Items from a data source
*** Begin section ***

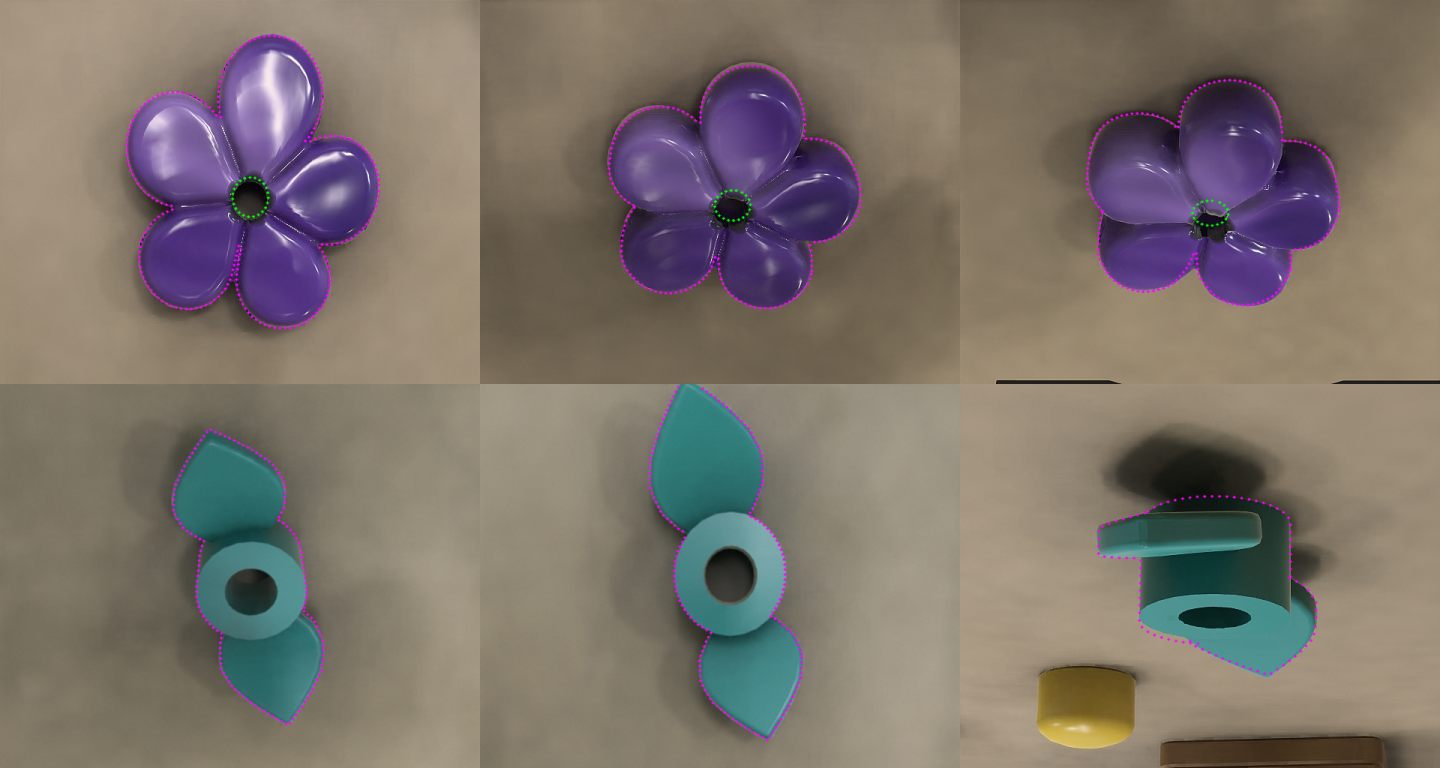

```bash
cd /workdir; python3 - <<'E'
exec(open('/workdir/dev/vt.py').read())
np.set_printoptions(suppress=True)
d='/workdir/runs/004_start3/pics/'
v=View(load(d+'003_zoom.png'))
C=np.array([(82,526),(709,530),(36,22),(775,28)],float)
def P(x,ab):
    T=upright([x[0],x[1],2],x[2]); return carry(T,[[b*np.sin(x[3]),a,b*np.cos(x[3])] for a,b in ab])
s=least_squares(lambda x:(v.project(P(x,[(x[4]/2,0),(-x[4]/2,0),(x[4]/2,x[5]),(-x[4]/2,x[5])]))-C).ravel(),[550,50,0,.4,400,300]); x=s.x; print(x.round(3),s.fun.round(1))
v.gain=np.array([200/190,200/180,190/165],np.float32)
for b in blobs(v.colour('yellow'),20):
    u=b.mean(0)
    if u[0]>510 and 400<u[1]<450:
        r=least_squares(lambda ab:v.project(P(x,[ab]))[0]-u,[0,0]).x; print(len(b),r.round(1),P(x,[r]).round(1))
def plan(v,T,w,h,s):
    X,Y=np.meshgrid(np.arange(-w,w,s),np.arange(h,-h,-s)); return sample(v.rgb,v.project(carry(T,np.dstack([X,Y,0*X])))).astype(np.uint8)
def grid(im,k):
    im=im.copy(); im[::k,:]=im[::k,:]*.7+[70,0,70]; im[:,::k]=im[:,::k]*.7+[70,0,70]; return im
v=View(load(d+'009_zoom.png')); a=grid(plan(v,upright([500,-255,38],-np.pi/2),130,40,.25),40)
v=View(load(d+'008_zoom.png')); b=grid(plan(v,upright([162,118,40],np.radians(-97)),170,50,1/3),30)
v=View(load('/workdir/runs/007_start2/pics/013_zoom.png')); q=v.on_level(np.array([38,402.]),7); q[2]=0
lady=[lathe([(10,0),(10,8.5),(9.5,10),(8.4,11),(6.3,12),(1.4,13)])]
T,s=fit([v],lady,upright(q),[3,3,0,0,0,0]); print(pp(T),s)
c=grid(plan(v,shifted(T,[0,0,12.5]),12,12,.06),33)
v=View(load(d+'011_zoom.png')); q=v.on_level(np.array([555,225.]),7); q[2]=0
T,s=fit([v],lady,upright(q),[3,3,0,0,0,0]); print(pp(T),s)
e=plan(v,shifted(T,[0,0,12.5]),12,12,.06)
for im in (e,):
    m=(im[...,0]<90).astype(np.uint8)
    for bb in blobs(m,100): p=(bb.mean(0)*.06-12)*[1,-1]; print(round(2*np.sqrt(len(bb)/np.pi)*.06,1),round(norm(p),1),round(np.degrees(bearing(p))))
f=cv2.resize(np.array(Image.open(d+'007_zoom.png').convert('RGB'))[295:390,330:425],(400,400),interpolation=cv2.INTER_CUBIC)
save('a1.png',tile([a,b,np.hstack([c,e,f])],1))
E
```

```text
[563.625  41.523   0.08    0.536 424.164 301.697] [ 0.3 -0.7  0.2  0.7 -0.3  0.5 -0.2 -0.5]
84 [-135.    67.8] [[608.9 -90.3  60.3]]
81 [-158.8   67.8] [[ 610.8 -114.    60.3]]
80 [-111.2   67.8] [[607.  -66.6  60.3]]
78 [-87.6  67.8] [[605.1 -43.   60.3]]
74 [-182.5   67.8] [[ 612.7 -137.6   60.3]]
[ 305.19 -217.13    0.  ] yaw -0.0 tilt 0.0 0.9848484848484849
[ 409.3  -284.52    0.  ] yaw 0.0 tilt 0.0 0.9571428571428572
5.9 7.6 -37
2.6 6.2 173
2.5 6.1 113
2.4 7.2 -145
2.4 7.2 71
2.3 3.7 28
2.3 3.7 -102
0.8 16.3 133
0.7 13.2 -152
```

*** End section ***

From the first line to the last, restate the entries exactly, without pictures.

```bash
cd /workdir; python3 - <<'E'
exec(open('/workdir/dev/vt.py').read())
np.set_printoptions(suppress=True)
d='/workdir/runs/004_start3/pics/'
v=View(load(d+'003_zoom.png'))
C=np.array([(82,526),(709,530),(36,22),(775,28)],float)
def P(x,ab):
    T=upright([x[0],x[1],2],x[2]); return carry(T,[[b*np.sin(x[3]),a,b*np.cos(x[3])] for a,b in ab])
s=least_squares(lambda x:(v.project(P(x,[(x[4]/2,0),(-x[4]/2,0),(x[4]/2,x[5]),(-x[4]/2,x[5])]))-C).ravel(),[550,50,0,.4,400,300]); x=s.x; print(x.round(3),s.fun.round(1))
v.gain=np.array([200/190,200/180,190/165],np.float32)
for b in blobs(v.colour('yellow'),20):
    u=b.mean(0)
    if u[0]>510 and 400<u[1]<450:
        r=least_squares(lambda ab:v.project(P(x,[ab]))[0]-u,[0,0]).x; print(len(b),r.round(1),P(x,[r]).round(1))
def plan(v,T,w,h,s):
    X,Y=np.meshgrid(np.arange(-w,w,s),np.arange(h,-h,-s)); return sample(v.rgb,v.project(carry(T,np.dstack([X,Y,0*X])))).astype(np.uint8)
def grid(im,k):
    im=im.copy(); im[::k,:]=im[::k,:]*.7+[70,0,70]; im[:,::k]=im[:,::k]*.7+[70,0,70]; return im
v=View(load(d+'009_zoom.png')); a=grid(plan(v,upright([500,-255,38],-np.pi/2),130,40,.25),40)
v=View(load(d+'008_zoom.png')); b=grid(plan(v,upright([162,118,40],np.radians(-97)),170,50,1/3),30)
v=View(load('/workdir/runs/007_start2/pics/013_zoom.png')); q=v.on_level(np.array([38,402.]),7); q[2]=0
lady=[lathe([(10,0),(10,8.5),(9.5,10),(8.4,11),(6.3,12),(1.4,13)])]
T,s=fit([v],lady,upright(q),[3,3,0,0,0,0]); print(pp(T),s)
c=grid(plan(v,shifted(T,[0,0,12.5]),12,12,.06),33)
v=View(load(d+'011_zoom.png')); q=v.on_level(np.array([555,225.]),7); q[2]=0
T,s=fit([v],lady,upright(q),[3,3,0,0,0,0]); print(pp(T),s)
e=plan(v,shifted(T,[0,0,12.5]),12,12,.06)
for im in (e,):
    m=(im[...,0]<90).astype(np.uint8)
    for bb in blobs(m,100): p=(bb.mean(0)*.06-12)*[1,-1]; print(round(2*np.sqrt(len(bb)/np.pi)*.06,1),round(norm(p),1),round(np.degrees(bearing(p))))
f=cv2.resize(np.array(Image.open(d+'007_zoom.png').convert('RGB'))[295:390,330:425],(400,400),interpolation=cv2.INTER_CUBIC)
save('a1.png',tile([a,b,np.hstack([c,e,f])],1))
E
```

```text
[563.625  41.523   0.08    0.536 424.164 301.697] [ 0.3 -0.7  0.2  0.7 -0.3  0.5 -0.2 -0.5]
84 [-135.    67.8] [[608.9 -90.3  60.3]]
81 [-158.8   67.8] [[ 610.8 -114.    60.3]]
80 [-111.2   67.8] [[607.  -66.6  60.3]]
78 [-87.6  67.8] [[605.1 -43.   60.3]]
74 [-182.5   67.8] [[ 612.7 -137.6   60.3]]
[ 305.19 -217.13    0.  ] yaw -0.0 tilt 0.0 0.9848484848484849
[ 409.3  -284.52    0.  ] yaw 0.0 tilt 0.0 0.9571428571428572
5.9 7.6 -37
2.6 6.2 173
2.5 6.1 113
2.4 7.2 -145
2.4 7.2 71
2.3 3.7 28
2.3 3.7 -102
0.8 16.3 133
0.7 13.2 -152
```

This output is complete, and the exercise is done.